ENG/NL


By Maxim Peters

Designing the outside of RED Shift is the responsibility of the aerodynamicists. They have to optimize the design for as little air resistance as possible, but also make sure that all mechanical and electrical components fit inside and that the energy income from the sun is maximized. But how do you achieve that? 

To immediately answer the title: aerodynamics is definitely not a bunch of hot air. 90% of the energy loss of a solar car at cruising speed is due to air resistance. This makes the aerodynamics of RED Shift the most important factor in reducing the energy that is lost. The aerodynamicists of Solar Team Twente therefore strive for the perfect aerodynamic shell (outside of the car). But which shape will it be? A droplet shape would be the best, but is sadly not realistic, because the aerodynamicists also have to take the rest of the car into account; a solar panel has to be fitted, the car needs four wheels and a driver has to fit inside. Adding onto that are the new regulations this year that dictate that the car needs to be smaller, because the total allowed size of the solar panel is decreased.

Drawing and computing

All concepts are computed through computer simulations. A car is drawn and then computed by putting it in a sort of digital wind tunnel. This way the air resistance of each concept is determined. When the definitive concept is chosen, a lot is not set in stone yet; every spot is drawn and computed again and again until the optimal air flow is created. This process is called ‘iterating’ and per iteration they look for further spots that can be improved. After half a year of drawing and computing the definitive shell is created.

Car with wings

The shell is made up of so-called ‘airfoils’. They are a kind of mathematical model that describes a shape like the cross-section of the wing of an airplane. This shape is in its principle just a stretched out and deformed droplet, because that is still the most aerodynamic shape. You can find these airfoils all over our car: the ‘main foil’ (the horizontal plate where the solar panel is placed on) is, you guessed it, an airfoil. Both wheel covers are also wings laying on their side. Even the canopy (the bubble where the driver sits in) is based on an airfoil, even though that might be harder to recognise due to the transition between the wings needing to be as smooth as possible.

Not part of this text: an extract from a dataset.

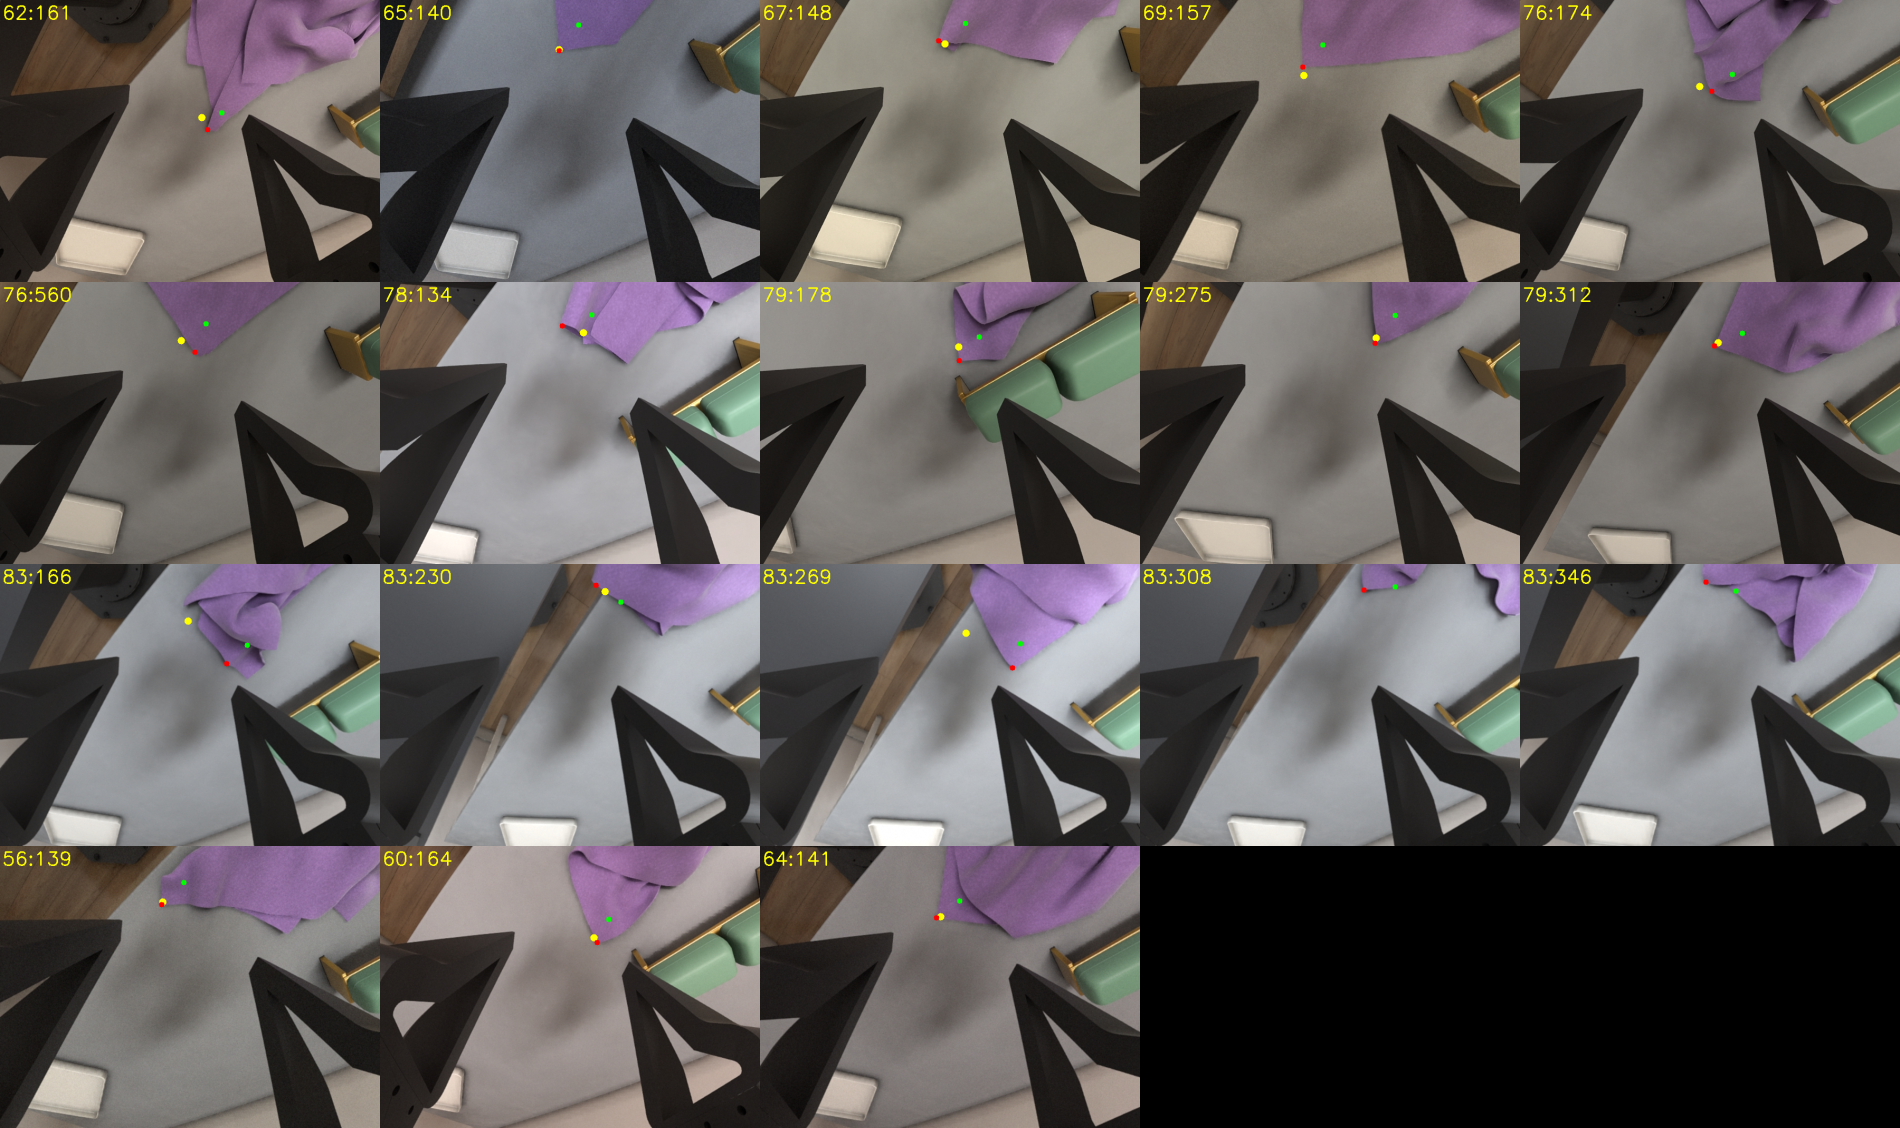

Wrinkles and the transition

When the wings of the car are designed, it is important to get the transitions between them as smooth and gradual as possible to prevent the air from colliding against it. Because when the air collides with something, the air resistance increases. That is why you can see extremely rounded corners on RED Shift at the transitions to the wheel covers and the canopy.

Another, seemingly small, detail are the split lines. These split lines are in fact the lines where the different components can be separated from each other. For example the solar panel has to be aimed at the sun at a control stop and the wheel covers must be able to be opened for a possible wheel change. The ‘cracks’ of these split lines must be as small and smooth as possible to prevent ripples in the air. Every wrinkle is undesirable, because it disturbs the air and therefore worsens the aerodynamics of the car. This also applies to normal road cars. If you were to tape all the cracks and holes of your car shut (think about the cracks at the hood and doors, but also the grille), the fuel consumption of your car would improve! This is also the reason why electrical cars often have a closed grille. (With a combustion engine an open grille is often necessary to provide enough air flow to the engine). But, just as with a normal car, you do want to be able to enter and exit the car, so it is impossible to tape everything shut. That is why the split lines have to be as tight as possible.

So the aerodynamicists have to master the art of wrapping the car in a very aerodynamic jacket. This is achieved by using the right airfoils and by making the transitions and split lines as gradual and smooth as possible. The better you do it, the less energy you lose and the earlier you reach the finish line.